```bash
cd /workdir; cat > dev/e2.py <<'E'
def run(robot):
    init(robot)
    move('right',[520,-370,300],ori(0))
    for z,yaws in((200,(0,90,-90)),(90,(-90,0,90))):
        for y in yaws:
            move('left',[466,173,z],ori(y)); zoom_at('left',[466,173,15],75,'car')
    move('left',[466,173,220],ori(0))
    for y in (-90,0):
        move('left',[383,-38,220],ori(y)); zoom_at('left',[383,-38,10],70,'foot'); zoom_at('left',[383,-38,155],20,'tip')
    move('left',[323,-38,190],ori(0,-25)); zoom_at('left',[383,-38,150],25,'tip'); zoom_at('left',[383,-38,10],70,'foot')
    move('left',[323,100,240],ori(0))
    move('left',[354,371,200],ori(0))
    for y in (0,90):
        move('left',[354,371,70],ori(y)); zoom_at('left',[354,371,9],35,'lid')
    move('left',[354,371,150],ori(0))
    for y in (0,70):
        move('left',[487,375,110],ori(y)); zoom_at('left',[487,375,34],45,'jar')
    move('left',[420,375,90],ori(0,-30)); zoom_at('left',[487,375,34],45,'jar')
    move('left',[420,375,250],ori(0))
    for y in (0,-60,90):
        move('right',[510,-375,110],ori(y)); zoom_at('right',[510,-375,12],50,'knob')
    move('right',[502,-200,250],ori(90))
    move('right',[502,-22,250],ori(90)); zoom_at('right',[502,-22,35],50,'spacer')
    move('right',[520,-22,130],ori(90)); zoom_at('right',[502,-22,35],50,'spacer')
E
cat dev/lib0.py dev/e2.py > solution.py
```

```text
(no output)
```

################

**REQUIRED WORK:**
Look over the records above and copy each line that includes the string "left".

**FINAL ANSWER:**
            move('left',[466,173,z],ori(y)); zoom_at('left',[466,173,15],75,'car')
    move('left',[466,173,220],ori(0))
        move('left',[383,-38,220],ori(y)); zoom_at('left',[383,-38,10],70,'foot'); zoom_at('left',[383,-38,155],20,'tip')
    move('left',[323,-38,190],ori(0,-25)); zoom_at('left',[383,-38,150],25,'tip'); zoom_at('left',[383,-38,10],70,'foot')
    move('left',[323,100,240],ori(0))
    move('left',[354,371,200],ori(0))
        move('left',[354,371,70],ori(y)); zoom_at('left',[354,371,9],35,'lid')
    move('left',[354,371,150],ori(0))
        move('left',[487,375,110],ori(y)); zoom_at('left',[487,375,34],45,'jar')
    move('left',[420,375,90],ori(0,-30)); zoom_at('left',[487,375,34],45,'jar')
    move('left',[420,375,250],ori(0))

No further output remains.